To summarise, the literature of management science records considerable difficulties in implementing both democratic behaviour in organizations, and learning organizations, and in the literature of both there is a paucity of in-depth, long-term case studies, detailing processes, problems and solutions, from which managers may gain a ‘fly-on-the-wall’ view. Nevertheless, the achievement of the learning organization continues to be presented as a major strategic objective for management, and thus is in danger of becoming another unreachable Grail. Given these difficulties, experienced and discussed by management studies, over a period of thirty years, it seemed important to write the story of Fairfield and thereby to illuminate the twin questions:

  • what does democratic management look like in action?
  • how may a learning organization be created in practice?

A note on the text

This research was produced initially as a piece of management consultancy for Fairfield, then written up in collaboration with Henley Management College, as part of the regional development role of the National Health Service Executive’s Postgraduate Deanery for Kent, Surrey and Sussex, at the University of London. An account of the research methodology employed is provided in the Appendix.
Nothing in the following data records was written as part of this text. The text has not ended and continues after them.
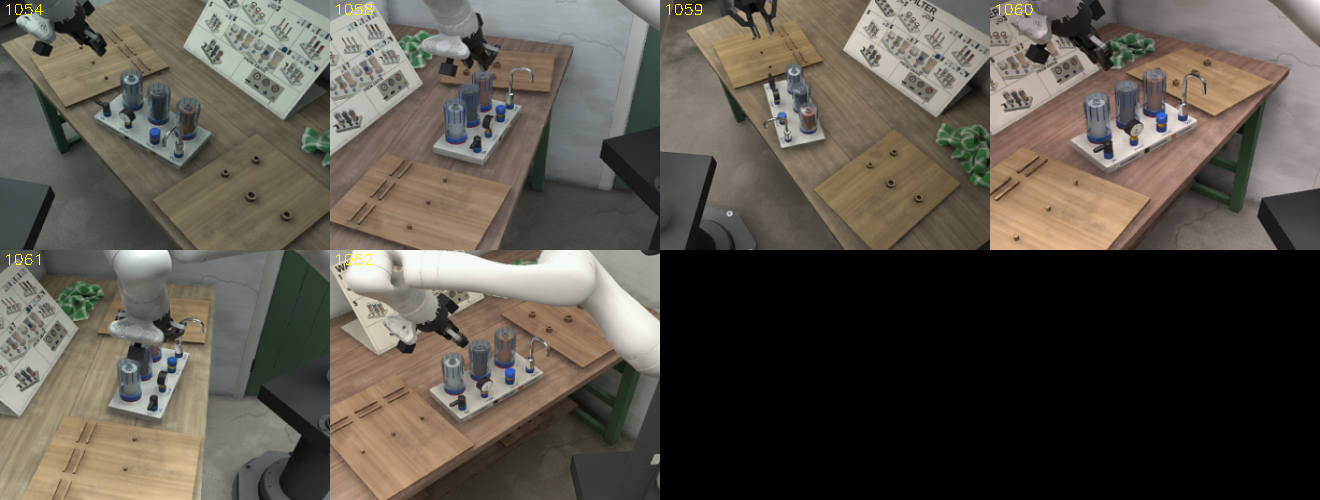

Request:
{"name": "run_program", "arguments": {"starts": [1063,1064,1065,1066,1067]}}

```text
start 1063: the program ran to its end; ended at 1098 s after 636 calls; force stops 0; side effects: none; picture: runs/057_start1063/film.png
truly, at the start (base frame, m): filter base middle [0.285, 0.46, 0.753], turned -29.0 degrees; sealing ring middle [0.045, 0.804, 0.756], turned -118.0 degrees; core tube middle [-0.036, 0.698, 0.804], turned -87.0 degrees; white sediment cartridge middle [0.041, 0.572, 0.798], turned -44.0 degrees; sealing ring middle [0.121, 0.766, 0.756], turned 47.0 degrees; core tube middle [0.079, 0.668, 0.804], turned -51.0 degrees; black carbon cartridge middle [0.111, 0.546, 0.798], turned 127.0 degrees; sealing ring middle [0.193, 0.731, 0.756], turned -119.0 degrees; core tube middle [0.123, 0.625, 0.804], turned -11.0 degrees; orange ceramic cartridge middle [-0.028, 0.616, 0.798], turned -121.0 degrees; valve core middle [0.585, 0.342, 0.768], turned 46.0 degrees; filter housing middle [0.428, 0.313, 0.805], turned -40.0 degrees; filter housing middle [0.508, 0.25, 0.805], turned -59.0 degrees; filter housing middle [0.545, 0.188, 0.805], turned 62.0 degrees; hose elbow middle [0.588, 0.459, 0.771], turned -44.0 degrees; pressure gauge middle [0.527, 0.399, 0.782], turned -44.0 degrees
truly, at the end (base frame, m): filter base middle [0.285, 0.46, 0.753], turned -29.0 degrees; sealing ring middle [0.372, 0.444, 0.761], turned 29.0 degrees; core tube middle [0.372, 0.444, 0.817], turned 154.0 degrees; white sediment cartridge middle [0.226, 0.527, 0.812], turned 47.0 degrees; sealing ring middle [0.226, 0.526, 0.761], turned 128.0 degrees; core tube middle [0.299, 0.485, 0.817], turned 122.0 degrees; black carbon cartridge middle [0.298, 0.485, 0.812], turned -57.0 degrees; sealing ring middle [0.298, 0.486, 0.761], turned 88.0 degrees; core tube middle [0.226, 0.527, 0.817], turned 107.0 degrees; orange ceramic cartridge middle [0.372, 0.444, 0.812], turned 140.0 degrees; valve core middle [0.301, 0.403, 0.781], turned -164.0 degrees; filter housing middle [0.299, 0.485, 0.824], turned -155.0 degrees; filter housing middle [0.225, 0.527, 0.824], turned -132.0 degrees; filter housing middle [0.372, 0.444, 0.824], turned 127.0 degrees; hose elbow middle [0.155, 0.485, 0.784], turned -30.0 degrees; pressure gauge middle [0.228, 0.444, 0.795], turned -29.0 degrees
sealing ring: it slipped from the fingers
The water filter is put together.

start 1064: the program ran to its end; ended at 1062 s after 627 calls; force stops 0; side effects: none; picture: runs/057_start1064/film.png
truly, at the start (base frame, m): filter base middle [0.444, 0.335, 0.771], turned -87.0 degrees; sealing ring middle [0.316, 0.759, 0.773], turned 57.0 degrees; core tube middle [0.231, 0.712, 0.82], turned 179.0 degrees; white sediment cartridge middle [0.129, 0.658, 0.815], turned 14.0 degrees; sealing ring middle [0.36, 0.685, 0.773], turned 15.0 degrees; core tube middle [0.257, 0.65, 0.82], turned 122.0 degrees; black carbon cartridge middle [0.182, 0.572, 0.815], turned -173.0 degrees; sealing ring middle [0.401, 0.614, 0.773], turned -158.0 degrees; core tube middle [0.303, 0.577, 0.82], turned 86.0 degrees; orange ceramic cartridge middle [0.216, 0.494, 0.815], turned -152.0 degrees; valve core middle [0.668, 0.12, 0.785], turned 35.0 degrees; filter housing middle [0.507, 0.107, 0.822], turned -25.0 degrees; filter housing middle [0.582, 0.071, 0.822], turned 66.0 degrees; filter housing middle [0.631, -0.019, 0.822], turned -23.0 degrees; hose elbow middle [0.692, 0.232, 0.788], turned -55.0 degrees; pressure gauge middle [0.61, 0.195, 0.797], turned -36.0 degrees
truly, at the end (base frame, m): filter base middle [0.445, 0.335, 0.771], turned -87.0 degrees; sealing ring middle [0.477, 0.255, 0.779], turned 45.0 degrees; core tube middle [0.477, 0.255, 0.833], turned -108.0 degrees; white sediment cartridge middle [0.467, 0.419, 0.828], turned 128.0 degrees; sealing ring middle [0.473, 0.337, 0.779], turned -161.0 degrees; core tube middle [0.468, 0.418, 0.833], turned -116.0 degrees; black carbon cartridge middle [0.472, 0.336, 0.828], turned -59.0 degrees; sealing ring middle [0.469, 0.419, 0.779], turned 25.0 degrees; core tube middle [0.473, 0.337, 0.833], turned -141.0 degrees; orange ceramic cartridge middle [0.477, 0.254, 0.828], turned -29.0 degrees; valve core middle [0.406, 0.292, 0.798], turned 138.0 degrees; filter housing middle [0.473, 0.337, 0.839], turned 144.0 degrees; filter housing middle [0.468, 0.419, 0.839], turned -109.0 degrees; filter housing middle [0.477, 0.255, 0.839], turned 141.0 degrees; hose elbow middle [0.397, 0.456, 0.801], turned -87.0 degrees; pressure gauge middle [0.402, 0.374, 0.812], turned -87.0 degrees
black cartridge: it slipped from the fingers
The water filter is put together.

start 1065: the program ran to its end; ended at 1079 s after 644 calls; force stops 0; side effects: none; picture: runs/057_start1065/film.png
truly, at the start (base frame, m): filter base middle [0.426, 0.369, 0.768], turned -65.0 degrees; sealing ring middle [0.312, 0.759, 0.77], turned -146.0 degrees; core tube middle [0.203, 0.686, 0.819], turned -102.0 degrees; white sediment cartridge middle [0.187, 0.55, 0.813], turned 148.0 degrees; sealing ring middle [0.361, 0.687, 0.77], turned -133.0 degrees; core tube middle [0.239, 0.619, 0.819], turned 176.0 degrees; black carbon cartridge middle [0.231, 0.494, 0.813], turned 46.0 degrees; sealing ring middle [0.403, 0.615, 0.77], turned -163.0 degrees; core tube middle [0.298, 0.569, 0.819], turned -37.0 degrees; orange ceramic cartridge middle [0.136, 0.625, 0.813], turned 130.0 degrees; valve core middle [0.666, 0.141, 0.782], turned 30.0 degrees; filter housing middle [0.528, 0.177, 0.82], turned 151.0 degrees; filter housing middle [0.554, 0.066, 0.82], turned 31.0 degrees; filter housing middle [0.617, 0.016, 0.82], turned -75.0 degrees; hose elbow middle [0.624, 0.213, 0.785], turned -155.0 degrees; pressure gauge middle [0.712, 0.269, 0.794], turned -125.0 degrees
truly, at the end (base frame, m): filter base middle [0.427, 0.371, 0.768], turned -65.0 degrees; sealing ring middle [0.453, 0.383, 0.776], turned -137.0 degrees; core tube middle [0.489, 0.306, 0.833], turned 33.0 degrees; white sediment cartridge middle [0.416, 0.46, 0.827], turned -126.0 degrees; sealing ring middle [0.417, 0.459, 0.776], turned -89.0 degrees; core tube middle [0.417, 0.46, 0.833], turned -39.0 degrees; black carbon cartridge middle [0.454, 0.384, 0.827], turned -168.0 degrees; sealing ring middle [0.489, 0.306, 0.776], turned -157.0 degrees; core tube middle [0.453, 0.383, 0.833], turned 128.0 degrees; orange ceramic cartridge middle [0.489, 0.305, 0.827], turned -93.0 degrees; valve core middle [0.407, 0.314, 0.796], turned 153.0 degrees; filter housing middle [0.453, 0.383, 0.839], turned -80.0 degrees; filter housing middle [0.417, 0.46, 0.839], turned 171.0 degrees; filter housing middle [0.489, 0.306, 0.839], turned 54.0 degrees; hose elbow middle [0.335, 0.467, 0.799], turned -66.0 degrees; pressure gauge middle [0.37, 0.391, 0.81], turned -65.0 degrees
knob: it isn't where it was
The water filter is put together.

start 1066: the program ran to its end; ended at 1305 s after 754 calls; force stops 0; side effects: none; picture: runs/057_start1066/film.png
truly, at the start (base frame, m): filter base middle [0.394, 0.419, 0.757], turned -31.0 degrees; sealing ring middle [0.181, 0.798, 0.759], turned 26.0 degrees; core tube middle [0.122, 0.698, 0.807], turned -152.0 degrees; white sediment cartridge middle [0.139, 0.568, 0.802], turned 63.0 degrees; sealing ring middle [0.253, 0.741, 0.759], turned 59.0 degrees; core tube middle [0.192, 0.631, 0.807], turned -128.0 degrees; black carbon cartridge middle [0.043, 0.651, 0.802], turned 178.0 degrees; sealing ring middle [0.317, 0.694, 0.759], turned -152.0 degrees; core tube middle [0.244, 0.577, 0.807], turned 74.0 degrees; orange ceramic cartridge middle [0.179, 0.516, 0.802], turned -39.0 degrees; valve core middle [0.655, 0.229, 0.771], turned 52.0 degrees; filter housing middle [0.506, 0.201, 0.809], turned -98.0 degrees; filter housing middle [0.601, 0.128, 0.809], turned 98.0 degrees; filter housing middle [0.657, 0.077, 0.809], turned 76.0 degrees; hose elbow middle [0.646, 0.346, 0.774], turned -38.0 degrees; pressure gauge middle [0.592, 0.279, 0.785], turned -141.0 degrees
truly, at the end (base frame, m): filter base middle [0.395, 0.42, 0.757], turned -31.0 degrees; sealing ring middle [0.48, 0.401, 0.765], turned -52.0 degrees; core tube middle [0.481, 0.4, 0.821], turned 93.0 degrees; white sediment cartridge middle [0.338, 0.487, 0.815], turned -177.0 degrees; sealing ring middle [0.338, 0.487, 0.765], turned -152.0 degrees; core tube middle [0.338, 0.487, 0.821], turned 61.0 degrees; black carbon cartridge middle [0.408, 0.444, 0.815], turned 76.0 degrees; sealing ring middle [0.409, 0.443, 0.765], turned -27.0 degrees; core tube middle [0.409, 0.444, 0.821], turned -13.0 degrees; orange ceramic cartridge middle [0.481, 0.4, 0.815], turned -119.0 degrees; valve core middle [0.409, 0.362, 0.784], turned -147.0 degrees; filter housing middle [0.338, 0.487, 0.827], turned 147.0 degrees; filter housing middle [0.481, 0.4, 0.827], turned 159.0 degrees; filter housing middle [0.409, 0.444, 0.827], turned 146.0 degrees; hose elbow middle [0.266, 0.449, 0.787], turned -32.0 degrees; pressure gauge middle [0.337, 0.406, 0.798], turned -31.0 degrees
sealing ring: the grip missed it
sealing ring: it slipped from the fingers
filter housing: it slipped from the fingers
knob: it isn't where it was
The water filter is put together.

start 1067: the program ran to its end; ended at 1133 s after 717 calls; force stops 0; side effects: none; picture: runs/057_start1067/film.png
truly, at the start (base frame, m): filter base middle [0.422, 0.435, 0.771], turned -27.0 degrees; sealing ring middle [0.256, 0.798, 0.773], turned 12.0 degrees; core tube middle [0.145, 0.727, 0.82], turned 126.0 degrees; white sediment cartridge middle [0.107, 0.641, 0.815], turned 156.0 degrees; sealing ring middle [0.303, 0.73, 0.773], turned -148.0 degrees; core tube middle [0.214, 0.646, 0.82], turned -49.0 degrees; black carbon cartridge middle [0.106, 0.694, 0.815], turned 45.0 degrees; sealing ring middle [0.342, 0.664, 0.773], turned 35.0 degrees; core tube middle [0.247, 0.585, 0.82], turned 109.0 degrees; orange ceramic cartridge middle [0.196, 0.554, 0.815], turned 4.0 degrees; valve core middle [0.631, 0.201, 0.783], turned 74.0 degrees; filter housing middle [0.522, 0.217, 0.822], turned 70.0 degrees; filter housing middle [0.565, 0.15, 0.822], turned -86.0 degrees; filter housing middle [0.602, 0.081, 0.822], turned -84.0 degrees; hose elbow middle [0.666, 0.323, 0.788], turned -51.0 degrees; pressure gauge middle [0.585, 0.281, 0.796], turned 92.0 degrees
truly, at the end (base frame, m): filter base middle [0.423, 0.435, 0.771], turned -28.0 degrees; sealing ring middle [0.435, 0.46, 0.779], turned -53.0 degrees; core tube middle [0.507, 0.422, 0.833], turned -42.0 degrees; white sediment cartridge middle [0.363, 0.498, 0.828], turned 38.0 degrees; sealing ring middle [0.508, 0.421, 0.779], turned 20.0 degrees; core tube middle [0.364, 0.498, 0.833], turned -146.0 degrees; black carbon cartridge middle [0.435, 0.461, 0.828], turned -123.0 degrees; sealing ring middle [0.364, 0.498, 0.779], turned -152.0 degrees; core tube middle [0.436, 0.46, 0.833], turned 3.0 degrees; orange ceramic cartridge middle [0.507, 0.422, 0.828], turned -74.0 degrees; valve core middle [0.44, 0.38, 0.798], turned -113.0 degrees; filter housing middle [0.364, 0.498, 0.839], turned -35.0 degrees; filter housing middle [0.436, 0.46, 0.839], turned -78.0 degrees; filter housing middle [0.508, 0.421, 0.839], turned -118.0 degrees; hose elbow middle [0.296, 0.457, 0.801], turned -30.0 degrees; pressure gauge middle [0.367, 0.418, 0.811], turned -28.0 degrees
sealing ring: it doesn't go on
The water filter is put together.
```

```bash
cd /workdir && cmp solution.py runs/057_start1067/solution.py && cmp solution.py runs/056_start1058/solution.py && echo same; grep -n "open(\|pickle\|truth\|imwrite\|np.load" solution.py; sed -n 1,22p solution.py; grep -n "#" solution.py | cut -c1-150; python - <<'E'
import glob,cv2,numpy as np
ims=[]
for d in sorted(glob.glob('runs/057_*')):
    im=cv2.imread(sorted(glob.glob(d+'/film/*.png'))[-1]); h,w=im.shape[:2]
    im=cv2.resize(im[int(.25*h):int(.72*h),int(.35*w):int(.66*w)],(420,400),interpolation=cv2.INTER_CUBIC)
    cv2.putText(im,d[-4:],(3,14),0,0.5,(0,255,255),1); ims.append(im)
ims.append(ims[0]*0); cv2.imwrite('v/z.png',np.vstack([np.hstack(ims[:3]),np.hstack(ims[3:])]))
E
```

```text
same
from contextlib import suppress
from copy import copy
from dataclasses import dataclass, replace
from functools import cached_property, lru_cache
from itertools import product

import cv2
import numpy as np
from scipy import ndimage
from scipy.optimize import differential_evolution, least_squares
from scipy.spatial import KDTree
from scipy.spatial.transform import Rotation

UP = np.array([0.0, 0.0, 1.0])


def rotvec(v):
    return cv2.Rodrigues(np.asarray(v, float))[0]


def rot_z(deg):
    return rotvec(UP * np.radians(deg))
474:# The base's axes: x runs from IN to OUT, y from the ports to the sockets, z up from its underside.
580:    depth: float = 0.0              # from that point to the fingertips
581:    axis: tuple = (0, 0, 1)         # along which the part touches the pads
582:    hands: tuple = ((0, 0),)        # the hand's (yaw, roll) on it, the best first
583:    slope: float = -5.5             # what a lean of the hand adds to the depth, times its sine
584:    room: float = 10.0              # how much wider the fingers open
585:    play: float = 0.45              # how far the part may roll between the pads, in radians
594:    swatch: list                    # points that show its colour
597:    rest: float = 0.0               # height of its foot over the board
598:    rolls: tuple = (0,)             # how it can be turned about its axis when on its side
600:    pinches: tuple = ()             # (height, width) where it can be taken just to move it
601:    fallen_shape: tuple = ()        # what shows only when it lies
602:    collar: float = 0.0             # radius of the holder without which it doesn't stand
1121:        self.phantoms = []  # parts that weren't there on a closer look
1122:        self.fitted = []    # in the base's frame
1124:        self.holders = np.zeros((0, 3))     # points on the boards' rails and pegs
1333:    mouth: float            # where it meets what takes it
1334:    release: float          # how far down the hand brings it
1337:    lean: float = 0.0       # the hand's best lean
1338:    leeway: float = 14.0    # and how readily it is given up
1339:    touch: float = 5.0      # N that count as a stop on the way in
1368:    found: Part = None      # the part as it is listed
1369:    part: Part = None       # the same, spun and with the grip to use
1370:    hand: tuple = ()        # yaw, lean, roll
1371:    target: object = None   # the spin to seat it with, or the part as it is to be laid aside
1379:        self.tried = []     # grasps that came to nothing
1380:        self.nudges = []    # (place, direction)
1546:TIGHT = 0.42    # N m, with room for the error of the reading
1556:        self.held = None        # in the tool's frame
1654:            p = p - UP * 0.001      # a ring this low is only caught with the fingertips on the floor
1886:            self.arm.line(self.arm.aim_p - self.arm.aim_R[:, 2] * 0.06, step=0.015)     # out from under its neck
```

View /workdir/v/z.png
The original, full-length research is lodged at Henley Management College, and their kind permission to use it in a shortened form here, is gratefully acknowledged. In the fuller version, data are presented rather differently, many more quotations are provided to substantiate the various points made, and the discussion summarized here in the last chapter works from many more sources to make its points. In this account, however, the data cited have been reduced to illustrative quotations from the people at Fairfield, and arguments have been summarized, to provide a more accessible read. All of the speakers are cited simply as ‘S’, with the exception of the Chair and Secretary of Meetings, who are cited as ‘C’ and ‘Sec’ respectively, and the author, who is cited as ‘ZJ.’ Fieldnotes are cited as ‘Fn.’ If no attribution is given for a quotation, its provenance may be either audio tapes or written fieldnotes.